If we find Mark’s Gospel account of Jesus’ life reliable it could also point to the reliability of the other Gospel accounts by Matthew and Luke and the rest of the New Testament. So, we will consider the Gospel of Mark in some detail with the concerns that Mark’s account might not be reliable.

The account of Jesus’s life by Mark (the Gospel of Mark) is accepted by most Christian and non-Christian scholars as the earliest account of Jesus’ life. If the account of Mark is found to be reliable even so, then would the other gospel accounts by Matthew and Luke be. (90% of what is written in Mark is written in Matthew and 60% of Mark is written in Luke. Matthew has 44% and Luke 58% material in common that is not found in Mark)

There are however three important objections to the reliability of Mark’s account to consider I. Was he a reliable witness to tell the story, close enough to Christ, and willing to tell the truth? Or was he trying to make a Jewish peasant into the Son of God? II. Is the transmission from what Mark wrote to the Greek manuscripts reliable? Important to know that Mark’s original documents are not available. Was it perhaps changed, even corrupted? III. Is the translation from the original Greek manuscripts to today’s New Testament reliable or in some texts changed to what Christians want it to say?

We will discuss each of these objections and start with the most important.

On the reliability of the New Testament manuscripts see – ‘The Resurrection of Christ’

I. The Objection of Unreliable Testimony.

  1. Mark was not with Jesus, he was a post-resurrection person. Response: From scriptural/Biblical as well as second-century evidence it is evident that Mark was associated with Peter while in Rome as Peter’s interpreter. Bishop Papias of Hierapolis (60-130AD) claimed that Mark wrote the Gospel in Rome as he scribed the preaching of Peter.
  2. Jesus was a legend. Response: Experts date the writing of Mark to be around 60 A.D., within 25 to 30 years after the crucifixion, making it most probably the oldest Gospel written. Thus, written much too early to create a legend.
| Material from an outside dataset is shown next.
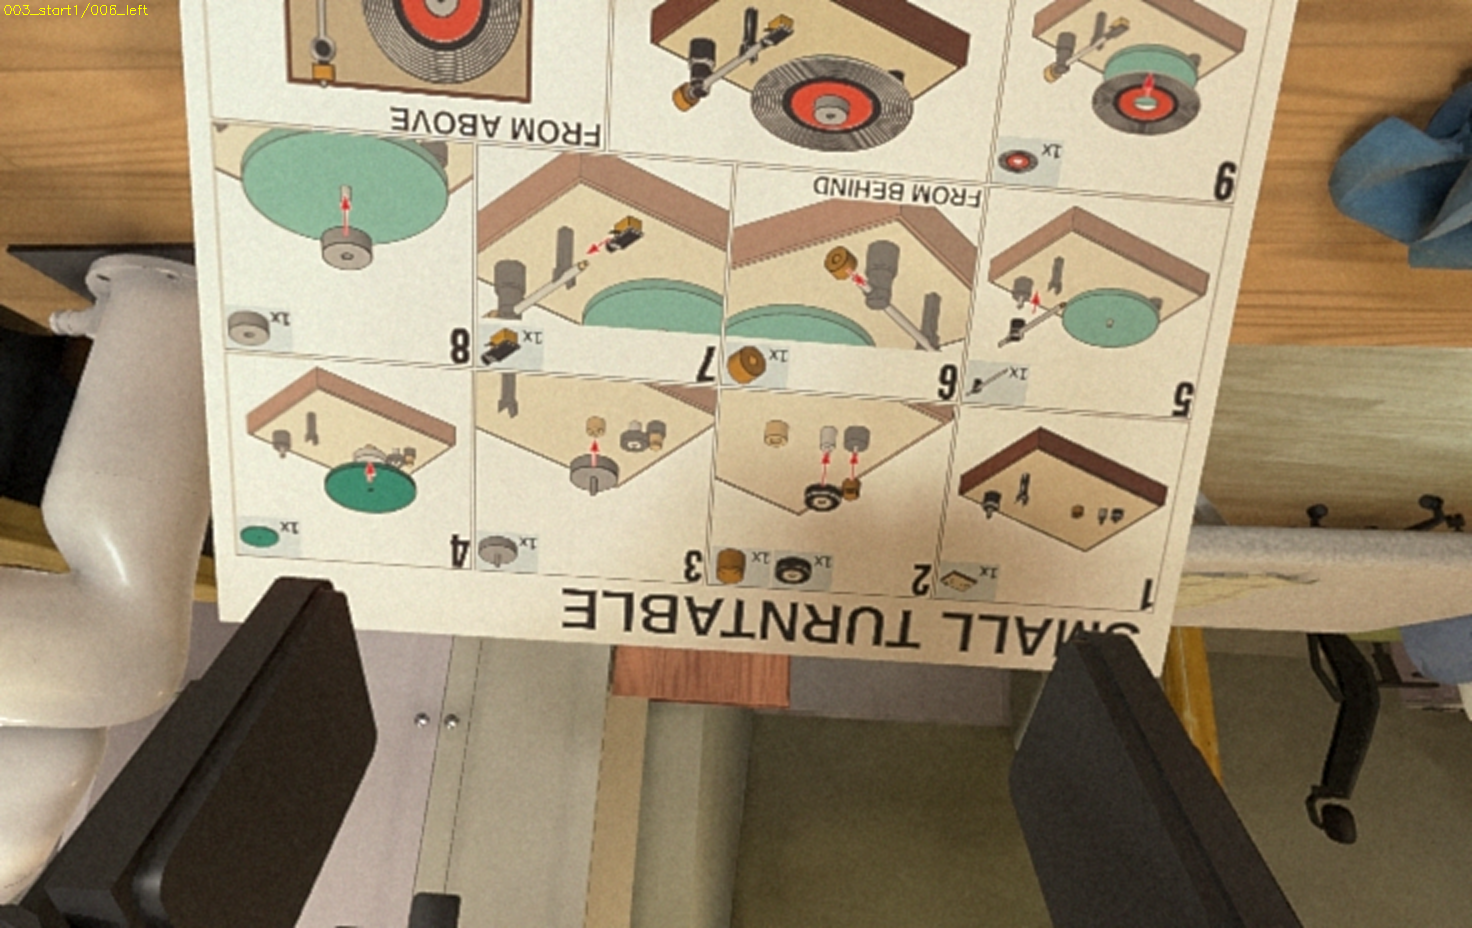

Legends are not created within the lifetime of the acquaintances of the supposed legend – created facts and stories are too easy to be exposed as untrue. Records of the life of Alexander the Great was between written 400 and 450 years after the events yet they are given the benefit of the doubt as factually correct.  
  3. Controversial stories of Jesus Christ vs the Pharisees were invented to dissolve debates and written later into the story of Jesus Christ. Response: The issues in the New Testament church were not solved by the sayings of Jesus. If the story of Jesus in the gospel were made up, Paul and others would have solved it by saying ‘Jesus said’ but Jesus is almost never cited to solve controversy except with The Last Supper in 1 Corinthians 11.
  4. Teachings like the Sermon on the Mount were invented to provide instructions to new Christians. Response: The is no Biblical or extra-Biblical evidence for this statement and accepted widely as the word spoken by Jesus.
  5. Miracles were invented as apologetic material. Response: see The Resurrection of Jesus. If the resurrection happened, then miracles can happen.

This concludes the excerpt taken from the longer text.